La dichiarazione di Carmelo Scarso lascia poco spazio alla fantasia: “ L’MPA assicura al Sindaco il suo impegno consacrato in sede elettorale, però gli ricorda e gli rilancia il rispetto rigoroso degli impegni assunti in quella sede, che possono condensarsi soprattutto in quel risanamento finanziario del Comune ad oggi in grave ritardo per troppa indulgenza e non incolpevole condotta amministrativa”.
Se tale dichiarazione è da un lato illuminante, perché ci fa comprendere come coloro che siedono a palazzo S. Domenico talvolta non abbiano il senso del paradosso - Scarso infatti rimprovera al sindaco il mancato risanamento del bilancio, lui che fa parte dell’MPA, che la delega al bilancio ha preteso di averla e attualmente la detiene - dall’altro ha tutto il sapore di un autentico avvertimento a Buscema: o in materia di bilancio esegue gli ordini degli autonomisti o dovrà abbandonare la poltrona più alta del palazzo. Come faccia Buscema, dinanzi a tutto questo, a sostenere che questa coalizione è coesa, responsabile e compatta, resta ovviamente un autentico mistero!

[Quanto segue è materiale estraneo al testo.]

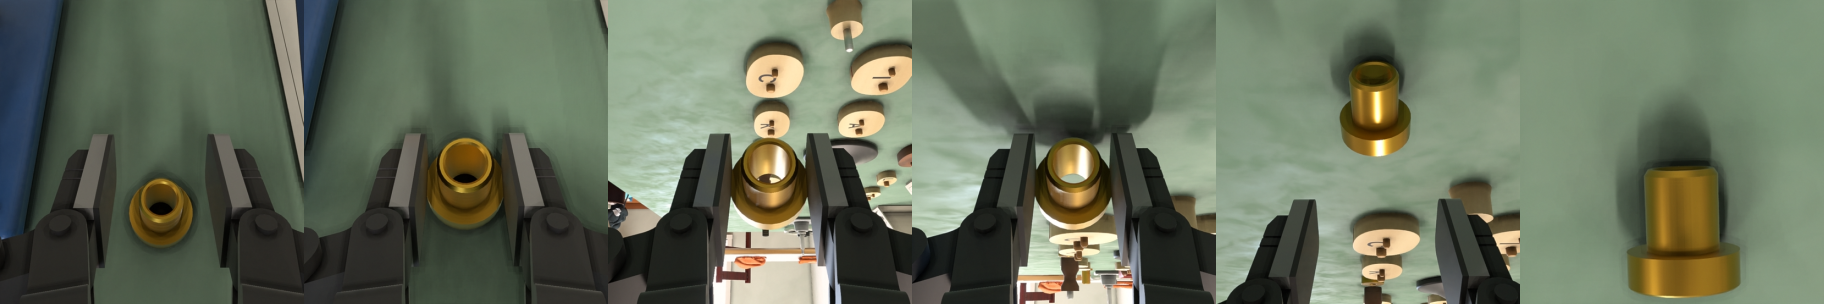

Più riflettiamo su queste vicende più si rafforza in noi la convinzione – di cui abbiamo già detto – che il governo nazionale rappresenta una sorta di gigantografia di quello modicano. A Roma abbiamo un governo inoperoso che se ne frega dei problemi degli italiani e che spreca tutte le sue energie per risolvere quelli del premier.
Come gli italiani, che devono fare i conti con la disoccupazione, i
licenziamenti, l’aumento del costo della vita, i contratti di lavoro non
rinnovati, le piccole e medie imprese che chiudono, e sono costretti a
sopportare un parlamento che invece si occupa del legittimo impedimento, del
processo breve, di Emilio Fede, della marocchina Ruby e della signora Minetti;
così i modicani, anziché avere un’Amministrazione che utilizza le sue energie
per risolvere i problemi di una città alla deriva - si pensi alla condizione
delle strade, del traffico, della delinquenza in preoccupante aumento, delle
attività commerciali che chiudono - sono costretti a tollerare un governo
cittadino praticamente paralizzato e che nulla può realizzare, perché tutte le
sue energie sono quotidianamente utilizzate per nascondere ciò che è chiaro a
tutti: questa coalizione non ha futuro e non è nella condizione di poterlo
assicurare alla città che amministra!